DALLAS, TX, MARCH 7, 1996. The world’s leading hotel chains today launched TravelWeb, the first Internet Web site from which hotel rooms can be selected and reserved directly from a personal computer.

Four years and an Internet lifetime ago, John Davis III issued a now-quaint press release to stake his claim to a footnote in online history: the first real-time hotel booking in cyberspace. And not a minute too soon, since a mere five days later Fort Worth’s Travelocity would go live with full capability to book not only hotels but also airlines and rental cars, backed by the firepower of American Airlines’ Sabre reservation system.

Undeterred, Davis patiently built TravelWeb and its parent company, Pegasus Systems, into a powerful, nearly invisible backbone of the world’s network of electronic hotel re-servations. By embracing the glamour-free dirty work of transactions processing, building user interfaces, and collecting and paying reservations-agent commissions, he has maneuvered himself into the enviable position of collecting fees of up to 5 percent on the majority of all online hotel bookings—a situation that’s likely to improve, thanks to Pegasus’ recent acquisition of REZsolutions.
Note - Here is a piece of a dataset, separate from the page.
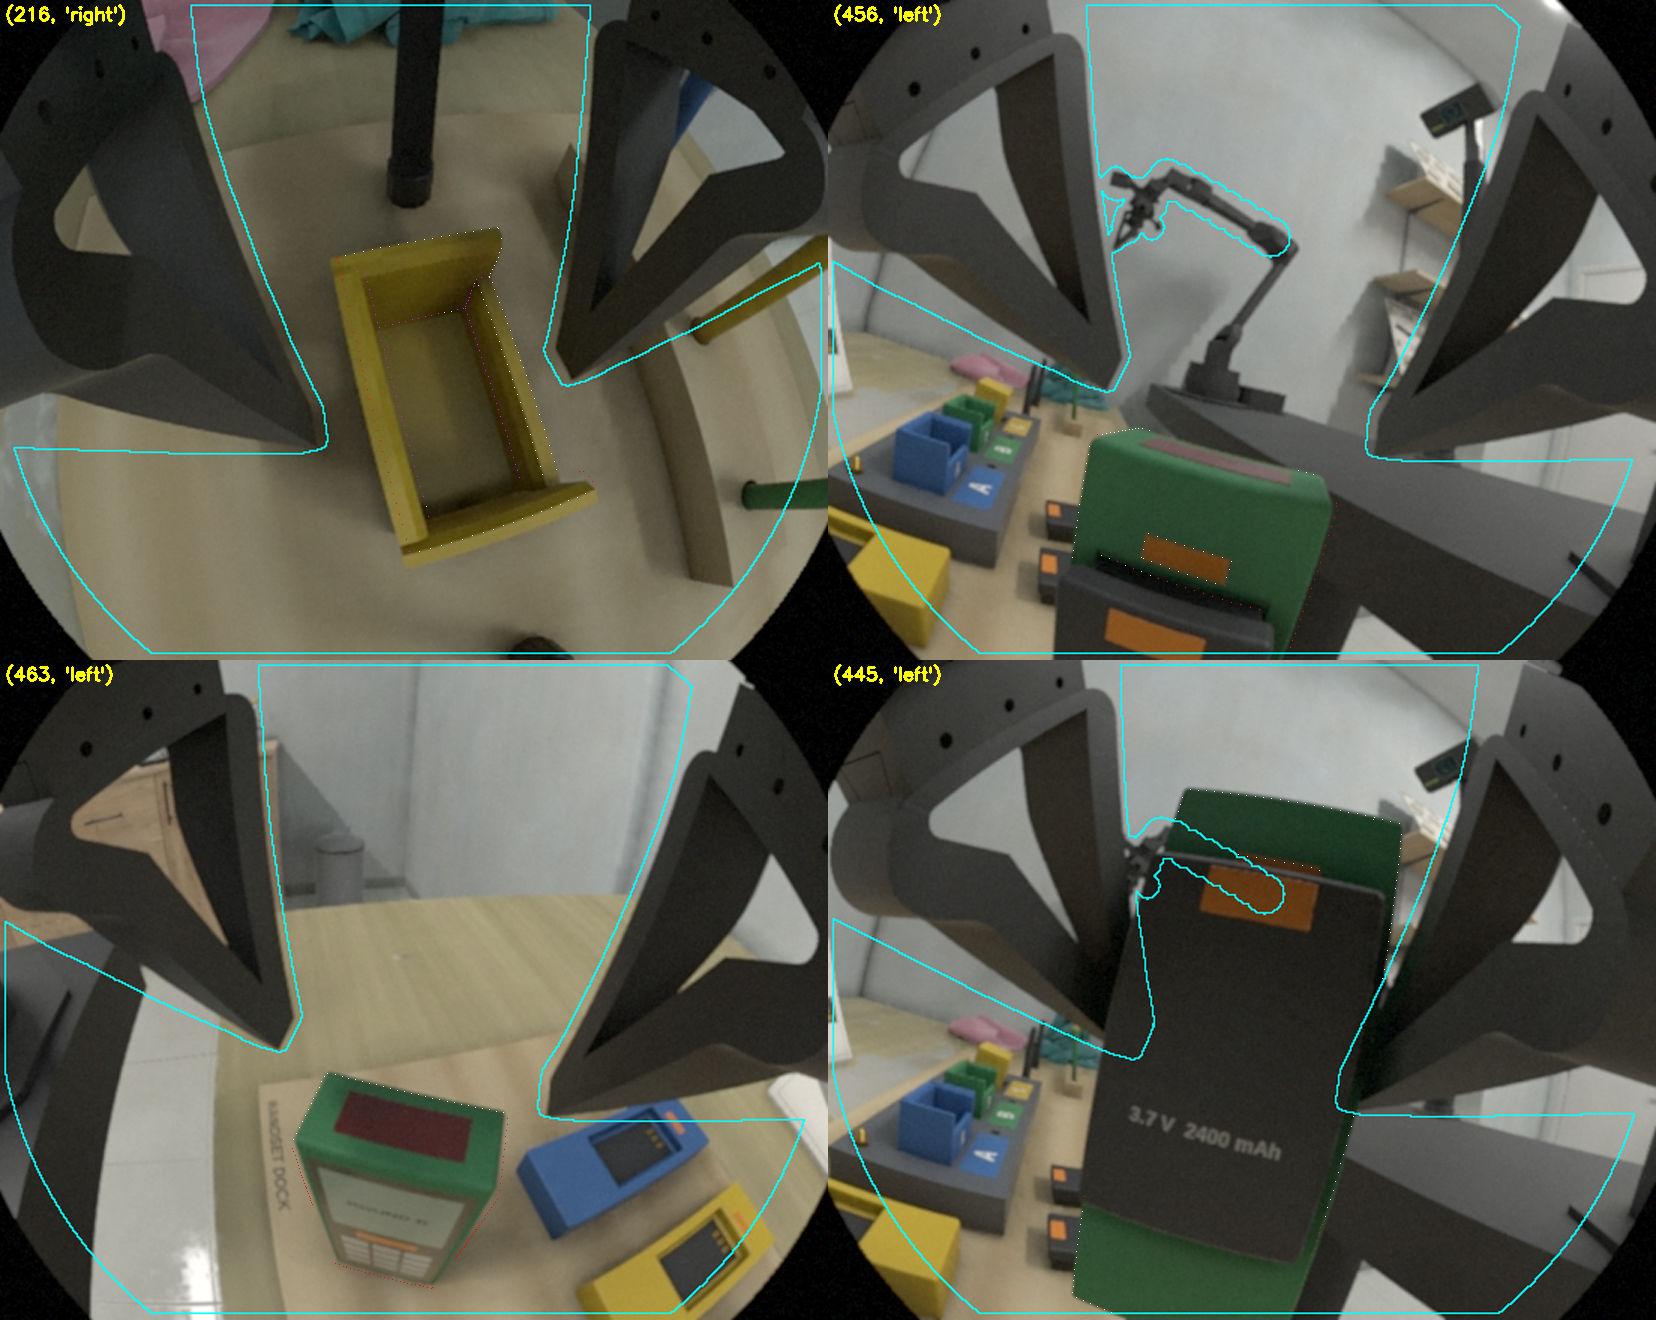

The hotel-services company had been among the world’s most powerful reservations facilitators; in a single stroke, Davis increased his workforce from 150 to 2,100 and his number of offices from 2 to 50, and he quadrupled his annual revenues. He also gained the tools necessary for global expansion: access to international hotel markets, contracts with major non-chain hotels, and a network of reservations offices around the world. The hidden gem of the deal is REZsolutions’ NetRes technology, which makes possible Web-based communications between hotels and their customers and vendors.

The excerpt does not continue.